Riperton may have been initially horrified by the risqué sexual connotations of ‘Inside My Love’ but recorded the song and it became a Top 30 US R&B hit. Says Ware: “The first week it was out I was driving down La Brea in California and a DJ was playing it on KTLH. He played the record and then stopped it almost before it got to the end and said ‘hang on, let’s run this back again. I want you all to listen to this. I’m not sure if I’m getting this. Is Minnie really inviting us inside her?’ I laughed but then I was kind of slightly pissed because I wanted people to reach for the better part of it.”
As for Riperton, who died of breast cancer in 1979, she has a special place in Leon Ware’s heart. “I had the blessing and the gift of her friendship and she was a fan of mine,” he says. “She became a large part of my family. I was with her when she made transition. We were very close. She was like a sister – she was sweet, very loving, and a very maternal woman. She mothered the world that was in her presence. She still lives with me. In my mind, Minnie and Marvin (Gaye) are never gone: their essence, their spirit, their whole being is a part of your psyche, a part of your soul and a part of everything that you are.”

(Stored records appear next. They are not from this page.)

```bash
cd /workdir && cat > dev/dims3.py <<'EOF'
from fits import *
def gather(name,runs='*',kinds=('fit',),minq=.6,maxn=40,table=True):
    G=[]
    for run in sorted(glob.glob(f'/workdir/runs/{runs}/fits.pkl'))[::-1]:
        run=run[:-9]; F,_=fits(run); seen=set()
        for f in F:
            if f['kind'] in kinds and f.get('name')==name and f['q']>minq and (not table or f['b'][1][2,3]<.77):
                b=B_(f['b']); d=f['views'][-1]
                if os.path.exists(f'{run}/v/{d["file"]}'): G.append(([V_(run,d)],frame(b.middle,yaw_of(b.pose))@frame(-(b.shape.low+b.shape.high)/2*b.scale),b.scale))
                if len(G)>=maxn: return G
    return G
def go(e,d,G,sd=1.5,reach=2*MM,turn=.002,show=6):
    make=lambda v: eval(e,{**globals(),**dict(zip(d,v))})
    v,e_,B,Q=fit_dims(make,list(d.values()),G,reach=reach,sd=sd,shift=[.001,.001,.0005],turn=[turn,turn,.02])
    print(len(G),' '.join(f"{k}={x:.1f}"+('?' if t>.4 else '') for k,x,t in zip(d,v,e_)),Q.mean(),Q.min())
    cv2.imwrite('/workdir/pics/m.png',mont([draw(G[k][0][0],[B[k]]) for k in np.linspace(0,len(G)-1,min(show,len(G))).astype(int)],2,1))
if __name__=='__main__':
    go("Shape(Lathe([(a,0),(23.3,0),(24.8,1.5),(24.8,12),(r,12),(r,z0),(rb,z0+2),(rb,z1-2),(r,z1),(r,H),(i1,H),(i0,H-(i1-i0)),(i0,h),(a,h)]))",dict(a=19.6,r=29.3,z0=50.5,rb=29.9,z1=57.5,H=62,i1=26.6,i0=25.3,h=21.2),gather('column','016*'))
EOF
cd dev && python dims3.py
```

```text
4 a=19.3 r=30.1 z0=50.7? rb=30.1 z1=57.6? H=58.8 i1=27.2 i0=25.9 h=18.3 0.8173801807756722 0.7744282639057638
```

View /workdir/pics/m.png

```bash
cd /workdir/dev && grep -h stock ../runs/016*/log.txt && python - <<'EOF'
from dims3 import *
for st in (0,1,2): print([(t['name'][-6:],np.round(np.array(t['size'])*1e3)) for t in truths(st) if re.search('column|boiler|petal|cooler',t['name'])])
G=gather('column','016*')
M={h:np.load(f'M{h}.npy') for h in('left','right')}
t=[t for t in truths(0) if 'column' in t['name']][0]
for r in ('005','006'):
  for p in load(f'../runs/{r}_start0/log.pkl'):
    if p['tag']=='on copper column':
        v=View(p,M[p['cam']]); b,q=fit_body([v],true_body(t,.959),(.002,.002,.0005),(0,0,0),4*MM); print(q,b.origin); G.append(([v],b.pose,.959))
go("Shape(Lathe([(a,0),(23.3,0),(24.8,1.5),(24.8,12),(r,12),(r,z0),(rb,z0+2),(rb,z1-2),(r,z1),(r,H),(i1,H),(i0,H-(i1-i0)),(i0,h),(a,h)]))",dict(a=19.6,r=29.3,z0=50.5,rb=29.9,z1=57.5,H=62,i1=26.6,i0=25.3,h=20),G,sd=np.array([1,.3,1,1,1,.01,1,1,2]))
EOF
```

Despite having a fascinating past, Leon Ware’s primary focus is now the future. To the relief of soul music fans, he’s not contemplating retirement just yet, and is wholly devoted to his art: “As long as the oxygen flows through my system I’ll be putting out music” he says defiantly. He’s already contemplating the follow-up album to ‘Moon Ride’ – “I have half my next project in my head” – and reveals he’s preparing to publish a book. “It’s actually a children’s adventure book that I’ve been writing for several years that I’m about to finish,” he discloses. “I have a Parisian co-writer and a Dutch illustrator so it’s going to come out in three different languages.”
With his creativity undimmed and a clean bill of health, there’s no doubt that Leon Ware seems to be enjoying the ride of his life. Long may he continue to do so.

‘Moon Ride’ is out now on Stax/Concord.